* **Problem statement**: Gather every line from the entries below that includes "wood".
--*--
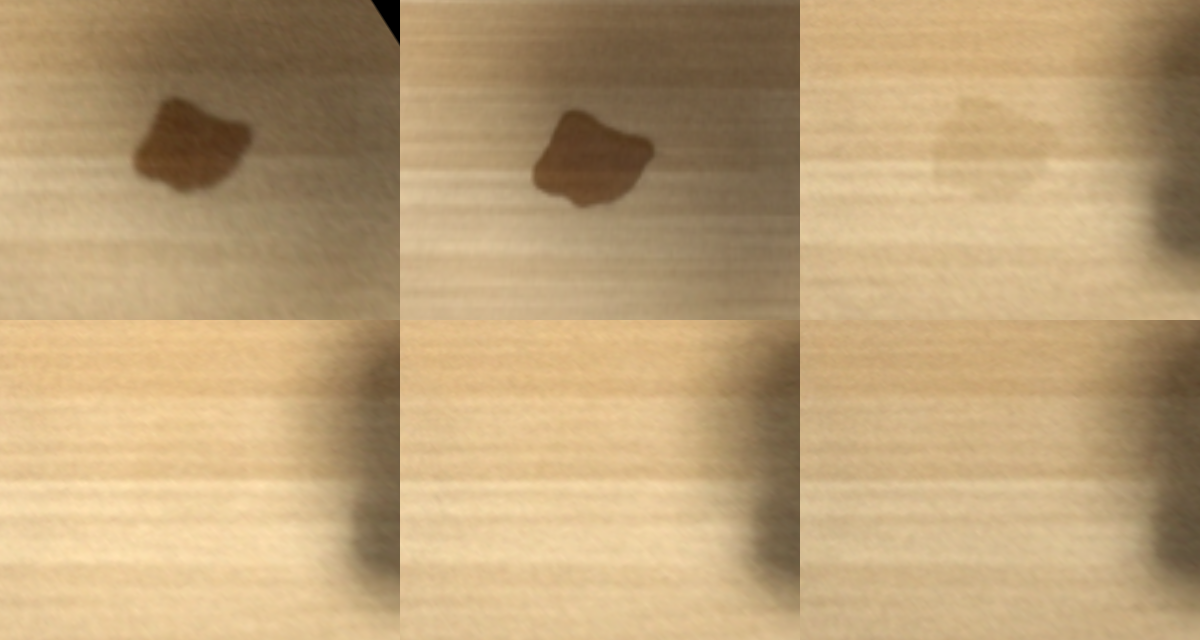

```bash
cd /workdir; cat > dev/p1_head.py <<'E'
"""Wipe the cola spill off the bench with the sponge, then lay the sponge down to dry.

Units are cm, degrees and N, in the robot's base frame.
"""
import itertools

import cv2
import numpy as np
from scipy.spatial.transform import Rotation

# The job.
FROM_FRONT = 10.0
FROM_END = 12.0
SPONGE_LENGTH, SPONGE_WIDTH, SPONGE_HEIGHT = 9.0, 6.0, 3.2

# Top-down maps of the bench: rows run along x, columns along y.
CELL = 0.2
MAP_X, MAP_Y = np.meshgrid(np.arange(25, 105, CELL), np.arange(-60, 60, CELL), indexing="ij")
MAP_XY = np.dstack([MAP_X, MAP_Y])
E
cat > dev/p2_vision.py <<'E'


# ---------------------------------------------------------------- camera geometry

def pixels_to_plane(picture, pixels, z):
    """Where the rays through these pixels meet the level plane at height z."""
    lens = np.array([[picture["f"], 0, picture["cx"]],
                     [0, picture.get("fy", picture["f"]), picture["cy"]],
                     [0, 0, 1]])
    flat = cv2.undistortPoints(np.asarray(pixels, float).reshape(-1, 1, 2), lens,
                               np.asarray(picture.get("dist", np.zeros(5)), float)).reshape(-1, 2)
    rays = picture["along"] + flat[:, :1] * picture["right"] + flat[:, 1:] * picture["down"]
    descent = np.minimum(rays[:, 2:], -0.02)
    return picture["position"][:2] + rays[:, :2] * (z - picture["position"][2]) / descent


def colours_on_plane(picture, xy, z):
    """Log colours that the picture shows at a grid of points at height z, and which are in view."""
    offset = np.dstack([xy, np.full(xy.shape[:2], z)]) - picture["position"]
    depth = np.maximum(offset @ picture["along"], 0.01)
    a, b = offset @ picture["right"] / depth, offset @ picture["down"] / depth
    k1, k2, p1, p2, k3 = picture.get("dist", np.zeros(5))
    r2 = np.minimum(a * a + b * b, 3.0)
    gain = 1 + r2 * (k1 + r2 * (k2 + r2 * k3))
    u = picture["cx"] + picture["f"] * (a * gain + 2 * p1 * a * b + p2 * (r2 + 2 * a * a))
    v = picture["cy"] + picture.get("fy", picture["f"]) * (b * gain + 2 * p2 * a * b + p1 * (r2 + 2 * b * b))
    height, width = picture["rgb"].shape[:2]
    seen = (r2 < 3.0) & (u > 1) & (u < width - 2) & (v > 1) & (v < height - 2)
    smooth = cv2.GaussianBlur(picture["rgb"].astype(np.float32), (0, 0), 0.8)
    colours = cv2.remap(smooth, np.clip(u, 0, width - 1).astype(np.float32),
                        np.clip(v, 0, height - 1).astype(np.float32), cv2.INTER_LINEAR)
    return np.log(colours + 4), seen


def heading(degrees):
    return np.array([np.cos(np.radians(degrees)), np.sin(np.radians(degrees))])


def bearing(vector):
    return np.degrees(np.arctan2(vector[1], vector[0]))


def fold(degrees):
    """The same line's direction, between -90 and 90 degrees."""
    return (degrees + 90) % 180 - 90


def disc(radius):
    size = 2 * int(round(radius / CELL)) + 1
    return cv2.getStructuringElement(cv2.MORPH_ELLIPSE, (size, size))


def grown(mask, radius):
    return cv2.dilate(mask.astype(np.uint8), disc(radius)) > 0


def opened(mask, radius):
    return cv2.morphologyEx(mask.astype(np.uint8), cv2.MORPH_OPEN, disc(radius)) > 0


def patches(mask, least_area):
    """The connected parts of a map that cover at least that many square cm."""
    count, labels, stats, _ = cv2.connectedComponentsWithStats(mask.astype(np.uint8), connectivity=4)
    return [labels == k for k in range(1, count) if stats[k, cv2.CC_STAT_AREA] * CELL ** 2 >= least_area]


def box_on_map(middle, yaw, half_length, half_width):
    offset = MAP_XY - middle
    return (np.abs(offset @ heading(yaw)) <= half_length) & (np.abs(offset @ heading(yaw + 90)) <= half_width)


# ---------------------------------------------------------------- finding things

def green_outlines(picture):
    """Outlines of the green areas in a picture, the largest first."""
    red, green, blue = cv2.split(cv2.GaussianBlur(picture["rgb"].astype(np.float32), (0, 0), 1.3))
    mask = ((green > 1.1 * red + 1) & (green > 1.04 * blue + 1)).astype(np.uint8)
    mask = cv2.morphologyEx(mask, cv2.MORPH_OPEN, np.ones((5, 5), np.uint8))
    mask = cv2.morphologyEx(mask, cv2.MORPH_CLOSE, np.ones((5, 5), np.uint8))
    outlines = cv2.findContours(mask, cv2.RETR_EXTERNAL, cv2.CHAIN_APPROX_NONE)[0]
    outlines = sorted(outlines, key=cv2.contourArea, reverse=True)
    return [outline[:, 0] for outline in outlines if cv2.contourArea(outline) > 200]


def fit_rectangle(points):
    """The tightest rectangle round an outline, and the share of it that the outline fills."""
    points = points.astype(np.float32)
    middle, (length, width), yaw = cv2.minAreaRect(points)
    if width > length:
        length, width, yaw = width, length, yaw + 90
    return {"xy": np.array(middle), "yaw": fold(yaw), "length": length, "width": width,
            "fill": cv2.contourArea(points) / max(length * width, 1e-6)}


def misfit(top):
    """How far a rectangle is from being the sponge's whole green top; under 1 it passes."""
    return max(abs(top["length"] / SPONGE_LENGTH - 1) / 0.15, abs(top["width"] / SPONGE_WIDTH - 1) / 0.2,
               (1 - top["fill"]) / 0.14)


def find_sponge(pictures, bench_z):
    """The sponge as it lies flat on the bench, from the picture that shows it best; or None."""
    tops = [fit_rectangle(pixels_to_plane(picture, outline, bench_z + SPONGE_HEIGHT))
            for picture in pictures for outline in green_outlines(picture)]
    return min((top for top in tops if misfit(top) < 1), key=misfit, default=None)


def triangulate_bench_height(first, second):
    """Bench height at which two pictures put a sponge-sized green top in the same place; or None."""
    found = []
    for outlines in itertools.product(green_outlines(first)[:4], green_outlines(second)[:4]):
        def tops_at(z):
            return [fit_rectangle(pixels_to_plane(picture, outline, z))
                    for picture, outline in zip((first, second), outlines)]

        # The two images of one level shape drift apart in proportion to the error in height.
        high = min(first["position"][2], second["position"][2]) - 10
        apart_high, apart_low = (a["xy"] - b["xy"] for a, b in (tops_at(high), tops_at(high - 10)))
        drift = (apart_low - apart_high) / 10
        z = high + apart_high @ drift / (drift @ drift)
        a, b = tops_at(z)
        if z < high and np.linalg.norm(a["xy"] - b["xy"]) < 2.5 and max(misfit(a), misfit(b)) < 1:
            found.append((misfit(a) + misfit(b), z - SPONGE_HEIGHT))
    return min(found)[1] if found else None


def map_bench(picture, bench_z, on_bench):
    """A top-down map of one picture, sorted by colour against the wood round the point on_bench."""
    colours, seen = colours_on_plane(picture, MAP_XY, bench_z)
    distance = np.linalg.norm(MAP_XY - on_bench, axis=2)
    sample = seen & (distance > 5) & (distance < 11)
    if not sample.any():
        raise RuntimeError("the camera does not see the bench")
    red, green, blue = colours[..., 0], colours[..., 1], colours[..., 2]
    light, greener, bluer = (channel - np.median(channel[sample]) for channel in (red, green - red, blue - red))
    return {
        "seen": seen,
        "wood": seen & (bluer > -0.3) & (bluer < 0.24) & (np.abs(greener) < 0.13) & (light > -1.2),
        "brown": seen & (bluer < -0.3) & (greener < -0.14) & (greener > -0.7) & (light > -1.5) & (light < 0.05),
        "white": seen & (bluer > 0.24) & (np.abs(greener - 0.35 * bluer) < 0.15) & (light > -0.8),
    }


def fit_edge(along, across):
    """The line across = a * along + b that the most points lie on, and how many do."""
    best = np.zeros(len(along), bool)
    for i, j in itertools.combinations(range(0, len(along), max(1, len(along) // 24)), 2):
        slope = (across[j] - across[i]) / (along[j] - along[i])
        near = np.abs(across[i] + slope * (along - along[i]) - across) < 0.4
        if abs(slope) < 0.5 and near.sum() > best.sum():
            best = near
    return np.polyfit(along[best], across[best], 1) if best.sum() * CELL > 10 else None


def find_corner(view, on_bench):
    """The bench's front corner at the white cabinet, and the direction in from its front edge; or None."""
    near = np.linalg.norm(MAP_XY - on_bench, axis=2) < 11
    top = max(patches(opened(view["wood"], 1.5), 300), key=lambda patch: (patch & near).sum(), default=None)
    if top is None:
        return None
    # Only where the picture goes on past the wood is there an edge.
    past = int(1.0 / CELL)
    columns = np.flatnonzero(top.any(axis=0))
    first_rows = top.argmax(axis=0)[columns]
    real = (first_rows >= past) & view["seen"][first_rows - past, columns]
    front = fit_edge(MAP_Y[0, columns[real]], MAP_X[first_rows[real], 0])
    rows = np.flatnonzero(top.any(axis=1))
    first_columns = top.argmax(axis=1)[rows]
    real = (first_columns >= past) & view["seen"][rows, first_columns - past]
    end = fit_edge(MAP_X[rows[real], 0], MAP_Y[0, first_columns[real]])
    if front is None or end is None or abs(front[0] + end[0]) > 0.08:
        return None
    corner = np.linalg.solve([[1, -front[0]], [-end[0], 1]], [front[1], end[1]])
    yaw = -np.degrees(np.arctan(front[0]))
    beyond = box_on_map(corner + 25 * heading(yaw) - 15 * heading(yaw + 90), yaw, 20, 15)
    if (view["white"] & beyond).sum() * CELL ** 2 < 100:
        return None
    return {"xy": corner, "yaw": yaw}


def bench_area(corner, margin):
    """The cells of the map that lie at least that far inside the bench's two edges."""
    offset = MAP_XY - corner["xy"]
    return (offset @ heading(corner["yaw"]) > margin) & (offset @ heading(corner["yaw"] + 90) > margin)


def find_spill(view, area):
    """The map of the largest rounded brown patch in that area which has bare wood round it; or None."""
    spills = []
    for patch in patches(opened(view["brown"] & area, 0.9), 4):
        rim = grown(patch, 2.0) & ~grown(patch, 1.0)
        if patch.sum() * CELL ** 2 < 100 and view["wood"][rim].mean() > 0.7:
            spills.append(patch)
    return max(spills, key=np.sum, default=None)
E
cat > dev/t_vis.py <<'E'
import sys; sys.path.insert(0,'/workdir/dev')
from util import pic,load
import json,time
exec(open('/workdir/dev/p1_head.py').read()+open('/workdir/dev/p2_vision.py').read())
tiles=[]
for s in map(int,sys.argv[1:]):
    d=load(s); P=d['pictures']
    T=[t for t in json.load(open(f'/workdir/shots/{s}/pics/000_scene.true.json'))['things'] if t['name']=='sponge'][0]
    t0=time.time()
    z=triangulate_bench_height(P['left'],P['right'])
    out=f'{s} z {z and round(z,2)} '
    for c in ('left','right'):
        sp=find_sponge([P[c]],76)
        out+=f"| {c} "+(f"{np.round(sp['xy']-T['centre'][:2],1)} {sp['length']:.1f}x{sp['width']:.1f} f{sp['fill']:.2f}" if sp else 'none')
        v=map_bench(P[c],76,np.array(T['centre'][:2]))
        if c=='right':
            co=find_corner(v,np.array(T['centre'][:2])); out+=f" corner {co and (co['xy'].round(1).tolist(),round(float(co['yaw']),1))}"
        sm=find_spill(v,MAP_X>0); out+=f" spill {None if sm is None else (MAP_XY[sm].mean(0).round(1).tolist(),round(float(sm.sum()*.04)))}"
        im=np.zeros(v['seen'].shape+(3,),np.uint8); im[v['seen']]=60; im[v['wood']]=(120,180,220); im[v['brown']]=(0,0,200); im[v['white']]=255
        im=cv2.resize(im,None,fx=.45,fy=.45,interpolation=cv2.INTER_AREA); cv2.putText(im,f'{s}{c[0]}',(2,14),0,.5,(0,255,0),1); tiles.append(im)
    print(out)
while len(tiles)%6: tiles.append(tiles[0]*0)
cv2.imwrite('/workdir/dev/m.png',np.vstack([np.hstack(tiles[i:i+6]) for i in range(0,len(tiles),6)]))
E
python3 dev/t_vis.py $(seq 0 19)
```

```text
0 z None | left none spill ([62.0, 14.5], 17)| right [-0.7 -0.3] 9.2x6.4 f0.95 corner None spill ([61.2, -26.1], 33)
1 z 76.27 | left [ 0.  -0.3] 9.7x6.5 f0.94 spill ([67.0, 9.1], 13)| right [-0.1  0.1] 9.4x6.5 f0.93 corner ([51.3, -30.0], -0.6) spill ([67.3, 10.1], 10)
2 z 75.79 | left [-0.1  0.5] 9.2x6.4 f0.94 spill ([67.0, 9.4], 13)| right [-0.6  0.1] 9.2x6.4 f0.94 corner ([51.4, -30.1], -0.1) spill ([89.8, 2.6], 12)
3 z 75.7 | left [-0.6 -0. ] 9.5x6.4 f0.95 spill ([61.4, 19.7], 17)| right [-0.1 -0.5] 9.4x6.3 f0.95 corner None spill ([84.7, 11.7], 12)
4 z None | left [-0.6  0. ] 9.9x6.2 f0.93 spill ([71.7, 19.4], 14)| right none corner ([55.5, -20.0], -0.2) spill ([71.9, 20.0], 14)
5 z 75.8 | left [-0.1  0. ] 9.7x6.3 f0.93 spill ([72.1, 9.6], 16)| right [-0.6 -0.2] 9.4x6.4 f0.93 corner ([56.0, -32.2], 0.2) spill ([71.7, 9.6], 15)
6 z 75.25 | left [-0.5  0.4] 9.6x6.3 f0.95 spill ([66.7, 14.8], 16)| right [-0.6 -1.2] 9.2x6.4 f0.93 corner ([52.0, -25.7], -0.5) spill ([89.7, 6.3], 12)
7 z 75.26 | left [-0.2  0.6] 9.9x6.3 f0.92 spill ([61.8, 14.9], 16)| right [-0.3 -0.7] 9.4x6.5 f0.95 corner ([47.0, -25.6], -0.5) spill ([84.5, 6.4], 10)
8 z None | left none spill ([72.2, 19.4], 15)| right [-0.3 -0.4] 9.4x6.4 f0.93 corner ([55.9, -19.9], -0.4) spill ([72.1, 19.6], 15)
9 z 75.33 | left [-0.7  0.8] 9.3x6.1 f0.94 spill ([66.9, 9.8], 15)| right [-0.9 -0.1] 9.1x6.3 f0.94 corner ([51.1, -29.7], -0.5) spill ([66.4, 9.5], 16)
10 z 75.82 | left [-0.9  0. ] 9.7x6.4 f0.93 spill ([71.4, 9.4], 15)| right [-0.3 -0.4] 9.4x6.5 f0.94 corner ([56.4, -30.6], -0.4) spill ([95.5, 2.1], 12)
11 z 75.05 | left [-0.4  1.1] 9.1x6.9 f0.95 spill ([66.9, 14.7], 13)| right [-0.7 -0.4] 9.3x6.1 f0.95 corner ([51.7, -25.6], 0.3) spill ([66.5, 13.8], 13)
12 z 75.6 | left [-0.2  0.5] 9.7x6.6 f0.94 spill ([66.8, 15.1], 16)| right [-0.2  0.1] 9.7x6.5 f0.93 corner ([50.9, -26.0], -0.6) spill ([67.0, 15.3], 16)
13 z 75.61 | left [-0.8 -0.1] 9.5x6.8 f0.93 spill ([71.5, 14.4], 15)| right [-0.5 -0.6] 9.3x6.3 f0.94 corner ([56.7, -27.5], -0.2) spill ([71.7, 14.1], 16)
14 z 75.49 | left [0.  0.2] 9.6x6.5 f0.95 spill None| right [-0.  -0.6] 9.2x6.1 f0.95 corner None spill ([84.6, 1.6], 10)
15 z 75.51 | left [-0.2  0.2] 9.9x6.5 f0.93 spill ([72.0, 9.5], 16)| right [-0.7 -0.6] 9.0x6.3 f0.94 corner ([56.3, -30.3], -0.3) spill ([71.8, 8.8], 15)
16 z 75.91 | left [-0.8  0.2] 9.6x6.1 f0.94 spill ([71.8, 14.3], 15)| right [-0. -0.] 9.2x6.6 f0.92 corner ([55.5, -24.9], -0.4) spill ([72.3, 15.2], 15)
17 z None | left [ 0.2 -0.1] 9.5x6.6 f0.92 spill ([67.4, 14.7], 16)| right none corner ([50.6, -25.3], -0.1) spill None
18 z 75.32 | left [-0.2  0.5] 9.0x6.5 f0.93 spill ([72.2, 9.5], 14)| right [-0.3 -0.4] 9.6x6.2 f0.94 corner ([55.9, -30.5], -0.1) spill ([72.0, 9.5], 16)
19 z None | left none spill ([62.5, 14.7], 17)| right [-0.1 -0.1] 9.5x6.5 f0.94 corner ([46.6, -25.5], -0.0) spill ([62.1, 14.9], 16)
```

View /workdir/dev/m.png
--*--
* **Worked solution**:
    """A top-down map of one picture, sorted by colour against the wood round the point on_bench."""
        "wood": seen & (bluer > -0.3) & (bluer < 0.24) & (np.abs(greener) < 0.13) & (light > -1.2),
    top = max(patches(opened(view["wood"], 1.5), 300), key=lambda patch: (patch & near).sum(), default=None)
    # Only where the picture goes on past the wood is there an edge.
    """The map of the largest rounded brown patch in that area which has bare wood round it; or None."""
        if patch.sum() * CELL ** 2 < 100 and view["wood"][rim].mean() > 0.7:
        im=np.zeros(v['seen'].shape+(3,),np.uint8); im[v['seen']]=60; im[v['wood']]=(120,180,220); im[v['brown']]=(0,0,200); im[v['white']]=255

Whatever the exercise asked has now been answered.